Andi mengungkapkan, peningkatan kapasitas produksi besi baja akan dilakukan secara bertahap. Pada 2015, pabrik milik PT Krakatau Posco direncanakan mulai berproduksi dengan kapasitas 3 juta ton crude steel. Selain itu, akan ada peningkatan kapasitas produksi dari pabrik milik PT Krakatau Steel sebesar 1 juta ton crude steel.
Pada 2020, penambahan kapasitas sebesar 4 juta ton akan dilakukan.

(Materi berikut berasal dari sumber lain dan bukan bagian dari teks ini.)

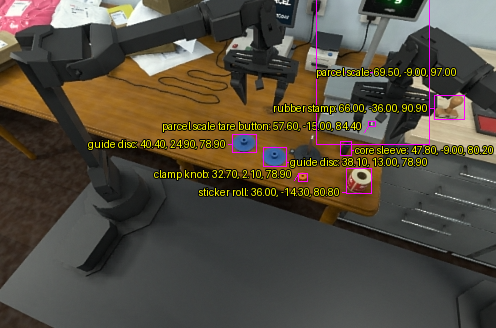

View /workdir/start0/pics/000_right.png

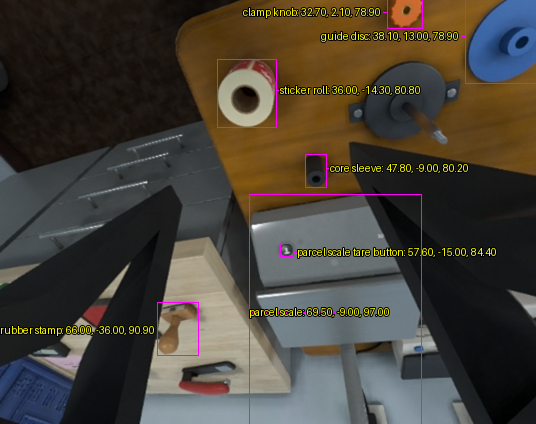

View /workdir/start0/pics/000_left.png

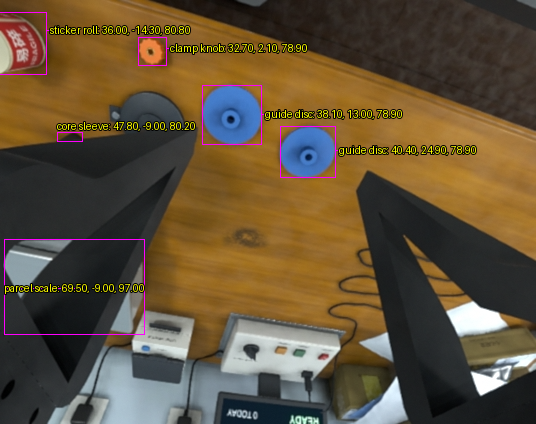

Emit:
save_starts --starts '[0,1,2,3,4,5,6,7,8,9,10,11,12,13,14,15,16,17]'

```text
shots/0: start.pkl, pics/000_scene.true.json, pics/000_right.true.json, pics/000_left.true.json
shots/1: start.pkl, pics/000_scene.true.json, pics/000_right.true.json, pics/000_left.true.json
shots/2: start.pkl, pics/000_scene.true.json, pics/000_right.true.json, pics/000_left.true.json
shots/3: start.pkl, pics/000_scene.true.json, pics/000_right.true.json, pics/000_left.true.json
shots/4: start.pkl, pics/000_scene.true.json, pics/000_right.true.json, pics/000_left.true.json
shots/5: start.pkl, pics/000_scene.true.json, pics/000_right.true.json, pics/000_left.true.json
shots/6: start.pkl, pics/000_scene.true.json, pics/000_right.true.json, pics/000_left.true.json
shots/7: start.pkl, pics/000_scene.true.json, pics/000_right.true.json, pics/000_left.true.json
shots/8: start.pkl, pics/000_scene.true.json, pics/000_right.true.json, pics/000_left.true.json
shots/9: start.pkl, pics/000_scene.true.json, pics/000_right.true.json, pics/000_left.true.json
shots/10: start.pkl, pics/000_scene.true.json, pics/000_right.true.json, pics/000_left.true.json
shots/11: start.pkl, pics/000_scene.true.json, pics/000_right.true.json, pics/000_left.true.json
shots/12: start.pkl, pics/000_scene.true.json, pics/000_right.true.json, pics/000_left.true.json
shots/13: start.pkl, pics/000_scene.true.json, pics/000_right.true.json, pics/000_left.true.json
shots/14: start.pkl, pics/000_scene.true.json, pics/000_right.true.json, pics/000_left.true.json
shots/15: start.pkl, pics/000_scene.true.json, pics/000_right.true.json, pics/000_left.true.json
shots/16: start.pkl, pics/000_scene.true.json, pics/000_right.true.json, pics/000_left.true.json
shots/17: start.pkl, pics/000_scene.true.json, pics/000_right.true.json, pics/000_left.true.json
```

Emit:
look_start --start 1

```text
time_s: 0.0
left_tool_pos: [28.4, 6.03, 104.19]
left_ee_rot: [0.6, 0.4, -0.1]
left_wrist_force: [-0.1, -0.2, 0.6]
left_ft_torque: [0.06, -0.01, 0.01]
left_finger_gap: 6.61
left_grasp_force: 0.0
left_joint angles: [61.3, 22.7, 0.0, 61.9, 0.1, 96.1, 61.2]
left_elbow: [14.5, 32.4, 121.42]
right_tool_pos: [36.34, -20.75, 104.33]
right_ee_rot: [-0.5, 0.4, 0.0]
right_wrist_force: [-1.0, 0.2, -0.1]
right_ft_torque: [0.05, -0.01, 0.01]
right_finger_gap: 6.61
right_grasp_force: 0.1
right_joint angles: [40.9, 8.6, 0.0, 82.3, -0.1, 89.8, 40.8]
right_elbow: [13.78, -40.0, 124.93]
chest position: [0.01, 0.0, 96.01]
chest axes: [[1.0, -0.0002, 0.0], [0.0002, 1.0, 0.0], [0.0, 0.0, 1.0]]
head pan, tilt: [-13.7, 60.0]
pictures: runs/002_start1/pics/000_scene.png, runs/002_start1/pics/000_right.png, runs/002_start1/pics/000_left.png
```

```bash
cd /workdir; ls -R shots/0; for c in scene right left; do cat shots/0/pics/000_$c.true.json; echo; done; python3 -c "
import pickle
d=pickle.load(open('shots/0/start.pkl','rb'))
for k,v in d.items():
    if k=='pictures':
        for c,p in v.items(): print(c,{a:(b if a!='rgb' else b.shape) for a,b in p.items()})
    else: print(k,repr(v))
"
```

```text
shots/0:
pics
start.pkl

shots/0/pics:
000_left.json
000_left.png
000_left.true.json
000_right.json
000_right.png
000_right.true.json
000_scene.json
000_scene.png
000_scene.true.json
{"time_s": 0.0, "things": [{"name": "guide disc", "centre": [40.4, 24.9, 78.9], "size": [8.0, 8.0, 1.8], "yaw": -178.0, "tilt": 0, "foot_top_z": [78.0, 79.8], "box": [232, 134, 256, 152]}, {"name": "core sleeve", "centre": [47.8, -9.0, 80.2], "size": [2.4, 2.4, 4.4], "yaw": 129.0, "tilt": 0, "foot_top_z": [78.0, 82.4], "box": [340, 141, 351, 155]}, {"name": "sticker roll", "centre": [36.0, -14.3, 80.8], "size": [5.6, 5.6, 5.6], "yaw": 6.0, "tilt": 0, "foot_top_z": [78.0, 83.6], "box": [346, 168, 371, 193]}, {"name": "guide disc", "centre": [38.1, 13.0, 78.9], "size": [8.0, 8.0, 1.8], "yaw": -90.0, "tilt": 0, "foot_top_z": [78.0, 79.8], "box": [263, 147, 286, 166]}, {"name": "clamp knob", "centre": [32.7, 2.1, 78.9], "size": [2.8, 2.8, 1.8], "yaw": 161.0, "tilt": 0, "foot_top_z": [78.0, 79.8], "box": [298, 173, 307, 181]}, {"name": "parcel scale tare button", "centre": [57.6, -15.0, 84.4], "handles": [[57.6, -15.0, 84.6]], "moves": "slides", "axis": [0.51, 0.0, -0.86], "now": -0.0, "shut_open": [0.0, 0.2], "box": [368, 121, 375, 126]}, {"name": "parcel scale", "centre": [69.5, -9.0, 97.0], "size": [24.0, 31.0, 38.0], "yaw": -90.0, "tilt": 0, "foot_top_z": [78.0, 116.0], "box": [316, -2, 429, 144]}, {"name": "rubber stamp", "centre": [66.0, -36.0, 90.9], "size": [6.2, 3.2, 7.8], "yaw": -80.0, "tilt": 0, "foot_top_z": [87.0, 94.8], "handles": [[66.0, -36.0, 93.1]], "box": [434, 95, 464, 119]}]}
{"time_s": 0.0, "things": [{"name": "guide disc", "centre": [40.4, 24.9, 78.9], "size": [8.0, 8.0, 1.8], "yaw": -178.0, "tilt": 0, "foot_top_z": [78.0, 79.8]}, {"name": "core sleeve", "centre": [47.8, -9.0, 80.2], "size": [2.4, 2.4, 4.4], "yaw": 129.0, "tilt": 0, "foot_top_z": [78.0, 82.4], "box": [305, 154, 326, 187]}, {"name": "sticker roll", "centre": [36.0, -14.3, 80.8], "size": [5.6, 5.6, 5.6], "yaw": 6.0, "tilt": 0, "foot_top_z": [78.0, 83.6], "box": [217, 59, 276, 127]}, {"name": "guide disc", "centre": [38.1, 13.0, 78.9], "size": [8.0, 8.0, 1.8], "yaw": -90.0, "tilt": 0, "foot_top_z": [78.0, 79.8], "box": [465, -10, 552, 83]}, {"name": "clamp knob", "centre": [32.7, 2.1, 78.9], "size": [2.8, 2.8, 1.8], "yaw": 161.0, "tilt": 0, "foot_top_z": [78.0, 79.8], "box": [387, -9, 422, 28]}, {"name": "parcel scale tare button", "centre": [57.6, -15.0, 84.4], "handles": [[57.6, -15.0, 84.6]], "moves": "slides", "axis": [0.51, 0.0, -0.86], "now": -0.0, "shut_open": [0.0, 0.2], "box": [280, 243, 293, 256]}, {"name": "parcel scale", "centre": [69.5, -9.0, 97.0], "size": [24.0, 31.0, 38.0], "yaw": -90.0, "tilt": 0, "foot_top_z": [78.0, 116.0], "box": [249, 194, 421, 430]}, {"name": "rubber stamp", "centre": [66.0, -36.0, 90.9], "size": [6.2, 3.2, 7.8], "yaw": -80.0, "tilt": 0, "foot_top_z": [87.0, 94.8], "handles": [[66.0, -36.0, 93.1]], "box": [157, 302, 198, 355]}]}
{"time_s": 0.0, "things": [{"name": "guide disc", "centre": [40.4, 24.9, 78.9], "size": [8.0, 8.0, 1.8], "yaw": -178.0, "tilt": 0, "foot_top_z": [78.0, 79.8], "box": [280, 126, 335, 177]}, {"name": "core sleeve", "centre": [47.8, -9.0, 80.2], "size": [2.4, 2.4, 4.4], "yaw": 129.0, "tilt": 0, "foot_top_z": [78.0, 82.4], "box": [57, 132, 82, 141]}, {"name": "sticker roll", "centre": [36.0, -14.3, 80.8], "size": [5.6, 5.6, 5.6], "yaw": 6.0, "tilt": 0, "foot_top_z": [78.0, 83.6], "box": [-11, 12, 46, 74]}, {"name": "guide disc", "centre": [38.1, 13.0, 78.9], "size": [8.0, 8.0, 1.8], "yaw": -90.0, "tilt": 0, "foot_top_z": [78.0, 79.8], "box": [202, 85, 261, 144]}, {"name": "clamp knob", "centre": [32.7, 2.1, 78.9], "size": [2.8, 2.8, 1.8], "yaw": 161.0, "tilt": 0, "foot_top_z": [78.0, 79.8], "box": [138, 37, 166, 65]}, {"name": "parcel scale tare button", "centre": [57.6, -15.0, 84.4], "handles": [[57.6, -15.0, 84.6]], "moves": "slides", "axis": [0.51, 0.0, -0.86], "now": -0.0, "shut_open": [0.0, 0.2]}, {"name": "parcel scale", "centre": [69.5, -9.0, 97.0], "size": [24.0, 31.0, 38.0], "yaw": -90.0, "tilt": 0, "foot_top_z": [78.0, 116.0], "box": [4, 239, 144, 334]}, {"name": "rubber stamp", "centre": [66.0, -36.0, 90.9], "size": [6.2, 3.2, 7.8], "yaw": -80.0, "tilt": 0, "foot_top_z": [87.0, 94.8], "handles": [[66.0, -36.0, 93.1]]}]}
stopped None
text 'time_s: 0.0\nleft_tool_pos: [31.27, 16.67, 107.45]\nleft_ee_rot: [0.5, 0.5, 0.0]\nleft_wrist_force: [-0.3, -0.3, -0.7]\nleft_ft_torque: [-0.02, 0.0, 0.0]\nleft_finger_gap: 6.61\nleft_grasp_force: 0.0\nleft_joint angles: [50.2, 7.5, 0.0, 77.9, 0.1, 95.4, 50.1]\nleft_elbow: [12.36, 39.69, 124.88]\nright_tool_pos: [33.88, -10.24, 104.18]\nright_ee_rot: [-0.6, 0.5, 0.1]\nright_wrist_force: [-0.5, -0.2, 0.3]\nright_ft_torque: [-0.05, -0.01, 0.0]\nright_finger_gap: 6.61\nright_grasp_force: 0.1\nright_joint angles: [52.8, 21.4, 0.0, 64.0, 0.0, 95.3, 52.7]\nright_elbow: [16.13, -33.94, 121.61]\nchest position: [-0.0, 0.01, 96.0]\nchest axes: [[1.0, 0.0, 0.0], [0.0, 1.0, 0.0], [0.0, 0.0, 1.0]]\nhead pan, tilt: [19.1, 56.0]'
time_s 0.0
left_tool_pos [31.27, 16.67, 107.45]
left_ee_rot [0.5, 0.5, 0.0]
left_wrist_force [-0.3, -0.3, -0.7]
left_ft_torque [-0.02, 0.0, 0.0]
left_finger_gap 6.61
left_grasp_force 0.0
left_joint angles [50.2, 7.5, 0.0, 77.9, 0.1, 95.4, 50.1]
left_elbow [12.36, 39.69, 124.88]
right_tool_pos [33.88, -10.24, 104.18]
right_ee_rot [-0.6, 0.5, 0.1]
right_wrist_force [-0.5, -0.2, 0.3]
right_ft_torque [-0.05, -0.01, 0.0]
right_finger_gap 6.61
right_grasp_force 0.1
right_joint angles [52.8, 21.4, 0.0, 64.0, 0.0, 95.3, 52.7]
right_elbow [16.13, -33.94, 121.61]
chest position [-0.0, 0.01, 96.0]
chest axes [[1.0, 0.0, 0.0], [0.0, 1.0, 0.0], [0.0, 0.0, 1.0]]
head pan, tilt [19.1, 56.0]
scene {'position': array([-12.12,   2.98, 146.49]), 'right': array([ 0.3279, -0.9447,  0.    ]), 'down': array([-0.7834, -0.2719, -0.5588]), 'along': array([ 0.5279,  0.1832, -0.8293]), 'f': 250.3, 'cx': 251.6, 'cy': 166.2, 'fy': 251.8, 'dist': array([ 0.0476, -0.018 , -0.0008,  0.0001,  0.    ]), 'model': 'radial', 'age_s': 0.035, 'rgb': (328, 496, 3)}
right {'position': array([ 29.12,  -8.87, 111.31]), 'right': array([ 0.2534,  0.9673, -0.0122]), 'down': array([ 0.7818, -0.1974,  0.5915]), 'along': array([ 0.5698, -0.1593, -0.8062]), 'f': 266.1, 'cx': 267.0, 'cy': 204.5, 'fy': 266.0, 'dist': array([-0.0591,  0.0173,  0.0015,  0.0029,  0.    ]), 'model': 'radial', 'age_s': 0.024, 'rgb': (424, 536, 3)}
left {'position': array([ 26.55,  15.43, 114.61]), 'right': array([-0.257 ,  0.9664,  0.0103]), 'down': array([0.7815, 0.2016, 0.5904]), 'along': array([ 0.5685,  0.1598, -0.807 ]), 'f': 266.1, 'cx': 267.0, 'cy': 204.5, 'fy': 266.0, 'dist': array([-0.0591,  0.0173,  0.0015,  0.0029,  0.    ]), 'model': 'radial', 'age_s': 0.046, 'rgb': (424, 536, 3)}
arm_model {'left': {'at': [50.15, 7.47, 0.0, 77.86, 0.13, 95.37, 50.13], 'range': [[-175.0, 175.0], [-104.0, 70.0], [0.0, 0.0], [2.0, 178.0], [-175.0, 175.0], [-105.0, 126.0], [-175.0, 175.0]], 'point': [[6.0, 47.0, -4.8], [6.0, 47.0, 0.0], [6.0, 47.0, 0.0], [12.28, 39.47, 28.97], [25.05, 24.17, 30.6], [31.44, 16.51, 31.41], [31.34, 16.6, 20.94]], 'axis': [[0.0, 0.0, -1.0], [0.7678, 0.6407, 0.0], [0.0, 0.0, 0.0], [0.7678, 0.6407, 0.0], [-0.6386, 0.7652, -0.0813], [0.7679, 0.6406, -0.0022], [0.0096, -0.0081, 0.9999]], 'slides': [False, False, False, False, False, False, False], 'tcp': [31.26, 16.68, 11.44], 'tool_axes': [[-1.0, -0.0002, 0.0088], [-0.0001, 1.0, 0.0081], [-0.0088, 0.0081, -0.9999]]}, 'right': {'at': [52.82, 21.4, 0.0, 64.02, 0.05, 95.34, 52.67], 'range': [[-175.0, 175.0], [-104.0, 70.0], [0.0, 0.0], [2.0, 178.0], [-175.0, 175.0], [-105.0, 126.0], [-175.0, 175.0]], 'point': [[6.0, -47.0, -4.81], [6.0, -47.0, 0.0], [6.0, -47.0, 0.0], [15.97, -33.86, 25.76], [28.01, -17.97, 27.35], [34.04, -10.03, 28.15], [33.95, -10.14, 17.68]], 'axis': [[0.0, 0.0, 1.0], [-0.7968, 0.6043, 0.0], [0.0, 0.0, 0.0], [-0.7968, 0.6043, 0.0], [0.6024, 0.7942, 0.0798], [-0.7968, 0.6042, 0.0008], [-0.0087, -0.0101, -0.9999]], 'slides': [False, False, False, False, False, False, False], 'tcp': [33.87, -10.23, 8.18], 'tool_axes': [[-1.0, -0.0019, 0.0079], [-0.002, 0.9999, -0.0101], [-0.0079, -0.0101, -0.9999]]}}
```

Tambahan kapasitas ini berasal dari perluasan pabrik Krakatau Posco tahap II (3 juta ton) dan pengolahan produk yang dihasilkan PT Jogja Magasa Iron (1 juta ton).
Ditargetkan pada tahun 2025, untuk memenuhi kebutuhan crude steel yang diperkirakan mencapai 19, 12 juta ton, ditargetkan akan ditambahkan kapasitas produksi sebesar 6 ton.
Andi melanjutkan, pihaknya meminta produsen besi baja untuk mengoptimalkan penggunaan bahan baku dalam negeri dalam memenuhi permintaan baja di pasar dalam negeri. Setidaknya, dibutuhkan bahan baku bijih besi sebanyak 250 juta ton dan pasir besi sebesar 110 juta ton untuk memenuhi permintaan produk besi baja pada 2025.
“Sementara itu, total kebutuhan energi untuk membangun fasilitas smelter industri besi baja dengan total kapasitas 14 juta ton pada 2025 adalah sebesar 1.174 megawatt,” jelas Andi.
Menurut Andi, industri besi baja di Indonesia masih menjanjikan pertumbuhan yang cukup tinggi. Hal ini terlihat dari konsumsi baja per kapita yang masih rendah.
Hal senada diungkapkan Vice President Head of Market Research & Development PT Krakatau Steel Tbk Bimakarsa Wijaya. “Konsumsi baja per kapita Indonesia relatif rendah jika dibandingkan dengan negara lainnya di Asia. Pada 2013, konsumsi baja Indonesia hanya 52 kilogram (kg) per kapita, jauh di bawah Thailand yang sebanyak 253 kg per kapita, Malaysia 330 kg per kapita, dan Singapura 879 kg per kapita,” ujar dia.
Menurut Bimakarsa, kebutuhan baja nasional akan terus meningkat, dan ketergantungan terhadap produk impor juga semakin tinggi.
“Industri baja domestik harus tumbuh dan berkembang agar ketergantungan terhadap produk impor dapat dikurangi,” tambah dia.
Berdasarkan data Kementerian Perindustrian, nilai impor produk besi baja pada 2013 mencapai US$ 12,59 miliar, lebih tinggi dari nilai ekspor yang hanya US$ 1,91 miliar.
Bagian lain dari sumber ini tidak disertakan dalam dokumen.